Written by Michael Larabel in Intel on 9 October 2025 at 09:00 AM EDT. 4 Comments
At the Intel Tech Tour in Arizona, an entire slot was devoted to talking up their next-gen IPU to be found with upcoming high-end Panther Lake laptops. This was in addition to the main Intel Panther Lake / Xe3 presentation. IPU product marketing manager Tomer Rider presented on their IPU7.5 tech, but unfortunately like we have seen with Intel's IPU tech since Alder Lake, there are user-space binary blobs involved.

Intel talked up their IPU 7.5 image processing tech that can be used by Panther Lake. I asked during a round table on the IPU afterwards whether it's now mandated or anything to encourage laptop vendors to make use of it, since we have seen only a portion of the laptop vendors make use of IPU 6 and IPU 7. It's still up to the vendor to decide if they want to make use of the Intel IPU or go with some lower-cost USB-based web camera solution.

👁 Intel IPU 7.5 for Panther Lake


IPU 7.5 sounds great from a hardware perspective and they even advertise "Linux" support. When asked by someone else during the Intel IPU roundtable, Tomer commented that indeed there is Linux support and is an important factor for OEMs/ODMs these days. Though that becomes an important caveat.
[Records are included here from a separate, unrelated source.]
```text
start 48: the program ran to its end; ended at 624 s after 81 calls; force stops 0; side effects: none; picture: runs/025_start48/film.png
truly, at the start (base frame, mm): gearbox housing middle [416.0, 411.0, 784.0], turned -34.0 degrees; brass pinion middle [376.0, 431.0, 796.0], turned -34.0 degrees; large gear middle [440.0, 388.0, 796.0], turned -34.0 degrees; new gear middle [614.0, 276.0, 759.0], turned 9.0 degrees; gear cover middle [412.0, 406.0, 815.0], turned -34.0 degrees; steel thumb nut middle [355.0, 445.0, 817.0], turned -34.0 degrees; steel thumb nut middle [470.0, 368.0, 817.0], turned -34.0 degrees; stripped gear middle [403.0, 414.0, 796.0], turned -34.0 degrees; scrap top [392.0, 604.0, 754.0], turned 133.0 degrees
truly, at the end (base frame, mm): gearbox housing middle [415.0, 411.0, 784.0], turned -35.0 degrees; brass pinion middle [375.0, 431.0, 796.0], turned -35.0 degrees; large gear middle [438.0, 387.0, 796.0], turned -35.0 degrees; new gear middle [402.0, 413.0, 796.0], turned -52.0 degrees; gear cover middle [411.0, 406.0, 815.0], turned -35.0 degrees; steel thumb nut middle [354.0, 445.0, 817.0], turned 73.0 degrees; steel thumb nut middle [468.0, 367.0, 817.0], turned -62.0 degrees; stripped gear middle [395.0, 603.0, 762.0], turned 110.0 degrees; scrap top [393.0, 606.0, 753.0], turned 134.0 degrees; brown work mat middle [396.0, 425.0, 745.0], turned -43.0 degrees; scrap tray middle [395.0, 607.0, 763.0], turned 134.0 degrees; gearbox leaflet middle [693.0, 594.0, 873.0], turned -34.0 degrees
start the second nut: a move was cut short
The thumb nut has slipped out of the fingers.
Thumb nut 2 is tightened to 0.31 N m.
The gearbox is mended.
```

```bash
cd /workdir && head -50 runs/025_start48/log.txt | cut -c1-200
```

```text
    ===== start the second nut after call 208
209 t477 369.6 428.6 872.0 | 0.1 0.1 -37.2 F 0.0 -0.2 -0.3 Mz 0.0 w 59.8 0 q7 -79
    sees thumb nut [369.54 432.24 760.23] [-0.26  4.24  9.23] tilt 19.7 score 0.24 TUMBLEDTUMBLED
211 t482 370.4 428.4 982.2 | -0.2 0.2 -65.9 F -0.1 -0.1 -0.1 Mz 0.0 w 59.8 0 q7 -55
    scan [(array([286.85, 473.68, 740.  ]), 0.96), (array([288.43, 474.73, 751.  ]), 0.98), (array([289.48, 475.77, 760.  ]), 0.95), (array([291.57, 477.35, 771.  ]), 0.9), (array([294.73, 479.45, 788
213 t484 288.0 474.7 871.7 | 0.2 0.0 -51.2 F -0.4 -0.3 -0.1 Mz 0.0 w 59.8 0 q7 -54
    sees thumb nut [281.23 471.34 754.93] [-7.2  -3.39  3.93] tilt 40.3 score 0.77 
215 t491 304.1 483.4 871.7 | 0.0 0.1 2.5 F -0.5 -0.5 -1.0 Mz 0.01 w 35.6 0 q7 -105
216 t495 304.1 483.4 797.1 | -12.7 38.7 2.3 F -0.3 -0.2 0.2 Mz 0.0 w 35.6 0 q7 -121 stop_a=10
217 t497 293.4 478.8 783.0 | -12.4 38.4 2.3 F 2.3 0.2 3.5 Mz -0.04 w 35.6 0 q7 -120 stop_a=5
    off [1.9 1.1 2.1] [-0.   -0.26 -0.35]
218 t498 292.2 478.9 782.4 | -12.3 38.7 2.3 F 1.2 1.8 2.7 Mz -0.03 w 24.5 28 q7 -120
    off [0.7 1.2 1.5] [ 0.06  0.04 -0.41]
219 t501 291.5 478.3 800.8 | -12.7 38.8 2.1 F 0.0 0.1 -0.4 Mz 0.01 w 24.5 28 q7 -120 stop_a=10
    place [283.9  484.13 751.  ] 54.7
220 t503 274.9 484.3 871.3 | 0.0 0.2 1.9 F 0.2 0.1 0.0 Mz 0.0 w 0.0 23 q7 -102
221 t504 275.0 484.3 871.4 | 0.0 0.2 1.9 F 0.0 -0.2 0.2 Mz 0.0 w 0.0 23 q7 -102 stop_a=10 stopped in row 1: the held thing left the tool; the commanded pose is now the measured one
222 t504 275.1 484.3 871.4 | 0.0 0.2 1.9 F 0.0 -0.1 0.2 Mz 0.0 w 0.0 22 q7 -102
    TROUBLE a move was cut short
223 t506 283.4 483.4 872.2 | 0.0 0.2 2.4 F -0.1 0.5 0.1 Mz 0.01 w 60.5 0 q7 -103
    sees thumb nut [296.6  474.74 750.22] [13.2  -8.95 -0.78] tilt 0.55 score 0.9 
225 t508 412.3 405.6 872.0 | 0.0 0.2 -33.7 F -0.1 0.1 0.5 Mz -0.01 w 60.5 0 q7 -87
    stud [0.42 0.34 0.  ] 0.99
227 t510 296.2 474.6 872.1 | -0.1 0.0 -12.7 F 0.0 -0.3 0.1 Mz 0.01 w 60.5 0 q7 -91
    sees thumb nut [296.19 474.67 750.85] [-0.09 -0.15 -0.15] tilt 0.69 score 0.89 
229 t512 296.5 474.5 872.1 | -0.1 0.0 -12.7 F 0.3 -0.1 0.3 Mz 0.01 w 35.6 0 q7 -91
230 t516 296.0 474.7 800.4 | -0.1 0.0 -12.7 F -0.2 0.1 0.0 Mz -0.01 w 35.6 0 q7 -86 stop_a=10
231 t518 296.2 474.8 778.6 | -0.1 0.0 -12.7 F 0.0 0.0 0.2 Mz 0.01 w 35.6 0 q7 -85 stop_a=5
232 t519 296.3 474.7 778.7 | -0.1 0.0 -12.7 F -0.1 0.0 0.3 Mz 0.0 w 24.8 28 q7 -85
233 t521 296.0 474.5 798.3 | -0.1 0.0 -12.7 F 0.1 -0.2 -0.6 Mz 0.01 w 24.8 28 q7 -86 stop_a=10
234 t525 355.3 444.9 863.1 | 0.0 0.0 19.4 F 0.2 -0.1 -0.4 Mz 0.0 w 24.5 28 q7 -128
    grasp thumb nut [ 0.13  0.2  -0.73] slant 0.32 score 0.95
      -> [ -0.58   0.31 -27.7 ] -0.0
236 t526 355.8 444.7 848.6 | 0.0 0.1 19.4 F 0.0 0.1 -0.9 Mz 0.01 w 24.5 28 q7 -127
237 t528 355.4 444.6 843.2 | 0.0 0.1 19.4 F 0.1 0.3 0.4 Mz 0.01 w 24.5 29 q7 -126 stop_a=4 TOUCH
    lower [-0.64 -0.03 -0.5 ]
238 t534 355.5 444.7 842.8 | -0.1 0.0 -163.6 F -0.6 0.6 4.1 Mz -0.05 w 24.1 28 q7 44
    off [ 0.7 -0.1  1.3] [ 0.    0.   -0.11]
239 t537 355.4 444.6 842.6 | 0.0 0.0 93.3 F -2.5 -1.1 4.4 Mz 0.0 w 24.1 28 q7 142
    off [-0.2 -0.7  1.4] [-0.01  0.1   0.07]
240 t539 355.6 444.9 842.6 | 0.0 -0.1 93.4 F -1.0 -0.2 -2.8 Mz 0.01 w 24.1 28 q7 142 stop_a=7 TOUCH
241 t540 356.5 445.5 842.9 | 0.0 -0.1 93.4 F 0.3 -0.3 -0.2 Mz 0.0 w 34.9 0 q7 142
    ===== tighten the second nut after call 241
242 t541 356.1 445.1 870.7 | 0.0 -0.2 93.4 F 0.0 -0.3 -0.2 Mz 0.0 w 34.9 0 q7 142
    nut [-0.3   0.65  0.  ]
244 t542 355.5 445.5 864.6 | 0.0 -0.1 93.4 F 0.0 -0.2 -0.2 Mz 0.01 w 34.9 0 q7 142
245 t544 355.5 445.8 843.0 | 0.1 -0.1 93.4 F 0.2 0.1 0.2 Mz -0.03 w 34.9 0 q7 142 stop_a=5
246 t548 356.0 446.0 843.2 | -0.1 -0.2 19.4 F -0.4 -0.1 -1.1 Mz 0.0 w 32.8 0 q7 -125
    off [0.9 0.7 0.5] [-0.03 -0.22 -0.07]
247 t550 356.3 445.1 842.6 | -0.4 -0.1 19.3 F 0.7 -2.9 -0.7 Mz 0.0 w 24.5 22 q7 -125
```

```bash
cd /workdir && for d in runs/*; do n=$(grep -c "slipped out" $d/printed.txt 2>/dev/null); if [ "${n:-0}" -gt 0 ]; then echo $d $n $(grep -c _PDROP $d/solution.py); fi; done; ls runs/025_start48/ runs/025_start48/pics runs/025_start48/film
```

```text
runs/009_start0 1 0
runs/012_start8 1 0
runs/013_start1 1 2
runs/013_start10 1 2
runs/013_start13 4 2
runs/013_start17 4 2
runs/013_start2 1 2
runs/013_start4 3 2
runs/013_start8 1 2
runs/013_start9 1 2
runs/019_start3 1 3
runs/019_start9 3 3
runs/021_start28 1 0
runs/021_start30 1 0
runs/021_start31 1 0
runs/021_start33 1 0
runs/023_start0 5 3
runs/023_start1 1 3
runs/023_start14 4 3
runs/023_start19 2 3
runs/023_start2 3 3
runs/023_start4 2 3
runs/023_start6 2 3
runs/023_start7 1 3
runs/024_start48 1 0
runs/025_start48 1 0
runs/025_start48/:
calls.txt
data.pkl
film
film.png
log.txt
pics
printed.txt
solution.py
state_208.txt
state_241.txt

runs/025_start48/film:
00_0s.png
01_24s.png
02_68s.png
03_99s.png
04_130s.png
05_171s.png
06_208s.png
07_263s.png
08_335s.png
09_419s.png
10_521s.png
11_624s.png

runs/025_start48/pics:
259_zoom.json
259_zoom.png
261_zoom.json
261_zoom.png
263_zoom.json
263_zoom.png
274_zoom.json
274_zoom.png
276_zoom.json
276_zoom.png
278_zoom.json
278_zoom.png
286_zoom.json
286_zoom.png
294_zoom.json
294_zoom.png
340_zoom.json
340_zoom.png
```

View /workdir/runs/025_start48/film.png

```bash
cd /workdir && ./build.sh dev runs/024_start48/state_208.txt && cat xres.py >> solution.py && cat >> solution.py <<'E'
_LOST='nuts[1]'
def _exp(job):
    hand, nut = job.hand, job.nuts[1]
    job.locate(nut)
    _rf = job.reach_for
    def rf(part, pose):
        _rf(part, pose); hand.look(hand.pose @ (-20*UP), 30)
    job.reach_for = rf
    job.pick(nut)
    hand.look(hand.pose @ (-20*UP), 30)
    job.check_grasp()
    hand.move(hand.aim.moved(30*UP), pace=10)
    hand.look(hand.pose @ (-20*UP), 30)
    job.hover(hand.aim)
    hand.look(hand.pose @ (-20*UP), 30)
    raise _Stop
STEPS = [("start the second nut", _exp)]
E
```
If you are new to Phoronix, more background information on this situation can be found within Greg KH Recommends Avoiding Alder Lake Laptops - Intel Webcam Linux Driver Long Ways Out and Intel IPU6 Web Camera Support Still Poses A Challenge For Linux Laptops.

👁 Intel IPU 7.5 with Linux


With IPU 6 and IPU 7, closed-source user-space software is required otherwise you need to rely on libcamera's software image signal processing "Soft ISP" support. I asked about that during the IPU round table and whether anything changes for IPU 7.5. Unfortunately, it's still that way for IPU 7.5 with requiring binary-only user-space libraries.

👁 Intel ISP overview


So either relying on closed-source user-space bits or going with the software-based image signal processing and losing out on some of the benefits of the Intel web camera tech while also utilizing more of your CPU cores for the task.

👁 Intel IPU 7.5 ISP overview


Over in kernel space, Linux 6.17 introduced the IPU 7 video driver to be used by Lunar Lake for IPU 7.0 and future Panther Lake laptops too, so presumably covers IPU 7.5 otherwise will be extended in future Linux kernel versions. But again it's too bad that there isn't a fully open-source stack to fully leverage the Intel IPU/ISP hardware capabilities.

👁 Intel IPU 7.5 block diagram


Over on GitHub is the intel/ipu7-camera-bins repository where for Lunar Lake / IPU 7.0 they have the IPU7 firmware binaries, library binary dependencies for the IPU7 camera HAL, and just the header files for those binary libraries. Presumably they'll be extending that ipu7-camera-bins repository for IPU 7.5 once Panther Lake laptops are ready to ship in 2026.

👁 Intel IPU 7.5


AMD for their part does provide a fully open-source software stack including use of their ISP hardware rather than resorting to a software ISP on the CPU cores. The only downside there is still waiting on the ISP4 driver to be mainlined - hopefully now for Linux v6.19... In any event the HP ZBook Ultra G1a is the only laptop so far making use of the AMD ISP4.

👁 Intel IPU history


One other interesting bit from the IPU 7.5 round-table... Given Intel's recent work on eUSB2V2 web camera support in Linux I asked whether any lower-cost Panther Lake or Wildcat Lake laptops might be opting for using Embedded USB2 V2. From what I gather, that eUSB2V2 web cameras on laptops won't be for this coming generation but rather the generation afterward. I was just curious whether that eUSB2V2 driver might come into play for laptops in the near-term but will still be further out as one less kernel driver to worry about this generation.

Michael Larabel is the principal author of Phoronix.com and founded the site in 2004 with a focus on enriching the Linux hardware experience. Michael has written more than 20,000 articles covering the state of Linux hardware support, Linux performance, graphics drivers, and other topics. Michael is also the lead developer of the Phoronix Test Suite, Phoromatic, and OpenBenchmarking.org automated benchmarking software. He can be followed via Twitter, LinkedIn, or contacted via MichaelLarabel.com.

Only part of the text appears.